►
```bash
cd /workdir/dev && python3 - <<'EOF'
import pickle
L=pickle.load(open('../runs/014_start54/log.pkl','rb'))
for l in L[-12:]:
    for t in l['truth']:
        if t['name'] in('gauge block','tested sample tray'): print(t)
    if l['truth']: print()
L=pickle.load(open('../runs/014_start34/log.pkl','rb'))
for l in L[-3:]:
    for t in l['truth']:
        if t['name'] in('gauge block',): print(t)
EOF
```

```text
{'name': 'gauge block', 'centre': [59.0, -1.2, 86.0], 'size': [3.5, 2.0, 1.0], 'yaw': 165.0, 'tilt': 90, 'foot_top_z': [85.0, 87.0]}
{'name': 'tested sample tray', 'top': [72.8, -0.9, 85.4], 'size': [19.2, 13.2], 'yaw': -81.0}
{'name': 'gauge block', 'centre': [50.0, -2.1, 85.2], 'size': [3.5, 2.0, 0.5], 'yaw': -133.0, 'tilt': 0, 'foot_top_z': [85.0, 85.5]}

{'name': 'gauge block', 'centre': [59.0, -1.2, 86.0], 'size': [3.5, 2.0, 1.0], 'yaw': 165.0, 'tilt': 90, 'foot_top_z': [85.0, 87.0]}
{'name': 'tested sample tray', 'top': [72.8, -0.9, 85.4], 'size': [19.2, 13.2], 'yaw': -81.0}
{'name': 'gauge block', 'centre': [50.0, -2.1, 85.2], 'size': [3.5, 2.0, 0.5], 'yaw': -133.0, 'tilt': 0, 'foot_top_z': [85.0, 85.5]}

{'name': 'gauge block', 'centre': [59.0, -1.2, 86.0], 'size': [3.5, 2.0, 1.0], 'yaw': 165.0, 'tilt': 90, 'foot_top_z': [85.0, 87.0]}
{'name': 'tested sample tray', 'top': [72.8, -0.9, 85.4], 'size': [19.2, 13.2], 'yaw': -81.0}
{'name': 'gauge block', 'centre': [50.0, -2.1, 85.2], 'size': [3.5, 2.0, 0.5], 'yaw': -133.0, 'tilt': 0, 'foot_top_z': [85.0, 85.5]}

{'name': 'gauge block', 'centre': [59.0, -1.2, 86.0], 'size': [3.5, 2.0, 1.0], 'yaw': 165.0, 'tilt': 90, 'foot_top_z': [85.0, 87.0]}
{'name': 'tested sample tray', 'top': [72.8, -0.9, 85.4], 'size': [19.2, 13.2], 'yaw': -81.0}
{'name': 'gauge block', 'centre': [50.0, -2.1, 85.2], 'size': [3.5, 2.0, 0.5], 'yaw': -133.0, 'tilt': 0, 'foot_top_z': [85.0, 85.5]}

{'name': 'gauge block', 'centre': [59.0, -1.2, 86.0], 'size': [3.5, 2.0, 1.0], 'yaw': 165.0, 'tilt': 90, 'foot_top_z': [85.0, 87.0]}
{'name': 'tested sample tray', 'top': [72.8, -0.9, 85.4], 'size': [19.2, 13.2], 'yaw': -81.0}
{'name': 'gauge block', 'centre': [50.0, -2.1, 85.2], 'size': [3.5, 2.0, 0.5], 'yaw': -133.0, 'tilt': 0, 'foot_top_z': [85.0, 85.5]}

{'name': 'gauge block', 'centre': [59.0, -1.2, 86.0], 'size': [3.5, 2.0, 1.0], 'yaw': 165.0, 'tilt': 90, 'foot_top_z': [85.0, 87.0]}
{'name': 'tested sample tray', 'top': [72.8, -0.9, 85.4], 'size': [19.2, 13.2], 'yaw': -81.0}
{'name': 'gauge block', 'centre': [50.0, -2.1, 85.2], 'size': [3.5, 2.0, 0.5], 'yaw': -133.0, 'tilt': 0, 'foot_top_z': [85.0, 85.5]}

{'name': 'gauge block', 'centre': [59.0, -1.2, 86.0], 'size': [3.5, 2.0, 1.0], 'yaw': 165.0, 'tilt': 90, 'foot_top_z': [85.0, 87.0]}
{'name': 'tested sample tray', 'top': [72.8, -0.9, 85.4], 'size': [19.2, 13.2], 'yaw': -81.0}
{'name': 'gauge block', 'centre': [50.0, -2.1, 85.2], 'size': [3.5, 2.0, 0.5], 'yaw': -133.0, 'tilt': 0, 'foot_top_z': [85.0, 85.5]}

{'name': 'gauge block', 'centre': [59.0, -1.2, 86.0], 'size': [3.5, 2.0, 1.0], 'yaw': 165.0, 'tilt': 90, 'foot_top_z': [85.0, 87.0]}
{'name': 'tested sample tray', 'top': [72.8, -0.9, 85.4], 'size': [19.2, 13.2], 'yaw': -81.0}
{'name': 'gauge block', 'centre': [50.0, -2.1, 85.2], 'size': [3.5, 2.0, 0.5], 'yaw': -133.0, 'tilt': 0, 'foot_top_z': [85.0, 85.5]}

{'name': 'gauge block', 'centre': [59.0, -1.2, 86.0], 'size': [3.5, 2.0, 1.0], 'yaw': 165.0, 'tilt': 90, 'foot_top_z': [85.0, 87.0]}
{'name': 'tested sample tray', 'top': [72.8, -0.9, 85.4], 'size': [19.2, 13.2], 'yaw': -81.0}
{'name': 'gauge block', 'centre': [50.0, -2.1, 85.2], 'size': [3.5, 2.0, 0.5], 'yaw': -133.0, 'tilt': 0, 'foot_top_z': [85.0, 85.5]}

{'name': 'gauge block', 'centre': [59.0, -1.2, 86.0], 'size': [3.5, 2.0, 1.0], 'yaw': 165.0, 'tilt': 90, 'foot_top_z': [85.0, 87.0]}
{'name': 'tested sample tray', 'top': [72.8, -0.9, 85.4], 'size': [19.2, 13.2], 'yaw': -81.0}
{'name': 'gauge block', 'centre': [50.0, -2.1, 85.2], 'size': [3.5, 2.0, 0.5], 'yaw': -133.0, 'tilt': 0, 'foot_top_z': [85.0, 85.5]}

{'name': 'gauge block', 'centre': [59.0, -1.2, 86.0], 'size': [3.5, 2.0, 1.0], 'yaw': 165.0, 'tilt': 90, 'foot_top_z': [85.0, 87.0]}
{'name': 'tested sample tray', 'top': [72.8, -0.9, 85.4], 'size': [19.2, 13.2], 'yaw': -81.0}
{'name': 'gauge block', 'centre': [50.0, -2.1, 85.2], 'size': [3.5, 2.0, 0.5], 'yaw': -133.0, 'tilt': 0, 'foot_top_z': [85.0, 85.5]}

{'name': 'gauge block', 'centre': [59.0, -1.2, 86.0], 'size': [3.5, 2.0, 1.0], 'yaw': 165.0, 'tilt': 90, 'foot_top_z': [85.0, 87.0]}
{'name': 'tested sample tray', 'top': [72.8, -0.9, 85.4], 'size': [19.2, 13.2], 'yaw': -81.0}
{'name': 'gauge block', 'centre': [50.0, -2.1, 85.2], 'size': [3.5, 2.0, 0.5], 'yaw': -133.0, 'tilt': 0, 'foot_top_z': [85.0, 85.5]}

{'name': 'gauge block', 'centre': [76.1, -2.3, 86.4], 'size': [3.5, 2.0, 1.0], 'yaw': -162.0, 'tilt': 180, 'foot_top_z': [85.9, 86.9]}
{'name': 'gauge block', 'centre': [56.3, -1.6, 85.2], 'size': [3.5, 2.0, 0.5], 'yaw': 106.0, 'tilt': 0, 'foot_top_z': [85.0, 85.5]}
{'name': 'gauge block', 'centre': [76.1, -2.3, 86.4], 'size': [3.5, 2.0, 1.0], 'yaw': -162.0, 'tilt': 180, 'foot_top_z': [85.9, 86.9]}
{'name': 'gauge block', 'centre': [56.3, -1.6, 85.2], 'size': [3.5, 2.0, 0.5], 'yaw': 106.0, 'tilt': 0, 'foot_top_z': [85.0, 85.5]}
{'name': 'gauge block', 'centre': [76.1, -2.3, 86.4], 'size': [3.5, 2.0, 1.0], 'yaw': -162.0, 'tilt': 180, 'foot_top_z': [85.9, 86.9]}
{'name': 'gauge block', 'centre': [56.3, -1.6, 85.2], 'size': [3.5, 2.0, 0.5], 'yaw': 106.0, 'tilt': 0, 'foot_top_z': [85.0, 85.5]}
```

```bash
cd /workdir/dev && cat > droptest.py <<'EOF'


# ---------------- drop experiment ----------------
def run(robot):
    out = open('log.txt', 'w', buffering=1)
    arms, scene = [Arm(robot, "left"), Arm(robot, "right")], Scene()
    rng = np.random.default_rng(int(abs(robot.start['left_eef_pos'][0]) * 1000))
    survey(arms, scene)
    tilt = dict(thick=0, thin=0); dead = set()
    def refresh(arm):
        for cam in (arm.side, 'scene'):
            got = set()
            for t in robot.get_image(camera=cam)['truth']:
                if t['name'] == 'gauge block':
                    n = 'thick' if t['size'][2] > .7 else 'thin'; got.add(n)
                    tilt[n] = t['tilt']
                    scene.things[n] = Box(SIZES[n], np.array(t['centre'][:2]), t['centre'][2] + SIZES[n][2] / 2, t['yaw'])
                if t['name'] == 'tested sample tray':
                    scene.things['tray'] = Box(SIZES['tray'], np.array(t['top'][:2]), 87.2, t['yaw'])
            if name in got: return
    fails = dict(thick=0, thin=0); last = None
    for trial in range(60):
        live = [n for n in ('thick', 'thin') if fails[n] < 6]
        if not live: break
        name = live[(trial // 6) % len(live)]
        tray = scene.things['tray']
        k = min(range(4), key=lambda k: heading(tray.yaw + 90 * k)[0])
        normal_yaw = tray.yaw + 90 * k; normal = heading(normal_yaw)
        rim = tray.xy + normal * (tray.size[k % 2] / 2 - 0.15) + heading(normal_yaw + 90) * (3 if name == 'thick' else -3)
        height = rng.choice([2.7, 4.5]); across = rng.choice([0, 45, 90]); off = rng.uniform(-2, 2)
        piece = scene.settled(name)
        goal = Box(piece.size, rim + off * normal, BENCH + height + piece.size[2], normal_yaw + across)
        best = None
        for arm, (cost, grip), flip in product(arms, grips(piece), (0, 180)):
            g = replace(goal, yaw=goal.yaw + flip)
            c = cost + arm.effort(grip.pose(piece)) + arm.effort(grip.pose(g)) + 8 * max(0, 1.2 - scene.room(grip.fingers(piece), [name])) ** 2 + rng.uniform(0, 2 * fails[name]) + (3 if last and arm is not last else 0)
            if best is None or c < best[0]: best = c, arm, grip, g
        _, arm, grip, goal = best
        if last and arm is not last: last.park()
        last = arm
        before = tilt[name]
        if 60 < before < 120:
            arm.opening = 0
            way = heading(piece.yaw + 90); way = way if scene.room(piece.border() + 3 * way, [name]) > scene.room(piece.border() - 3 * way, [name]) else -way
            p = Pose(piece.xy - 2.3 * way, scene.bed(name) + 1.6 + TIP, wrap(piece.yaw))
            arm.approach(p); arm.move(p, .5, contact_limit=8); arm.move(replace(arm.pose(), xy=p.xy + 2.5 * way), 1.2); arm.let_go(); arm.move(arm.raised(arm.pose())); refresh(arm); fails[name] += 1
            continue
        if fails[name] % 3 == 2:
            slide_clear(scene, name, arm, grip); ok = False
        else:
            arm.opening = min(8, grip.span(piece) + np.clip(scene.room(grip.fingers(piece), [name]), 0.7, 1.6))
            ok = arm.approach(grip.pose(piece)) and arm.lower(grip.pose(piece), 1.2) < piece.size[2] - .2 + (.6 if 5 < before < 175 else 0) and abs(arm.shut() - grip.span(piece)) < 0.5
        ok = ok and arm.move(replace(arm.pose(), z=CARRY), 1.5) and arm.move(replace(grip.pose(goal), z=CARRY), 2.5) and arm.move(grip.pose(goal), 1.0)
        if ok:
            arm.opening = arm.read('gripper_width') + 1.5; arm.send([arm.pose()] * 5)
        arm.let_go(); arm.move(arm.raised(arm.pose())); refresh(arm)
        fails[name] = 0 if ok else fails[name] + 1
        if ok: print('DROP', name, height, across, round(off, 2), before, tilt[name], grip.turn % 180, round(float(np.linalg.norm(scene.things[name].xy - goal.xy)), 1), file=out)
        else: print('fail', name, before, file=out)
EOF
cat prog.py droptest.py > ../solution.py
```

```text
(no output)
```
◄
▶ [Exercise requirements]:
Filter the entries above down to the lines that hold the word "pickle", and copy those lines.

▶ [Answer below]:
import pickle
L=pickle.load(open('../runs/014_start54/log.pkl','rb'))
L=pickle.load(open('../runs/014_start34/log.pkl','rb'))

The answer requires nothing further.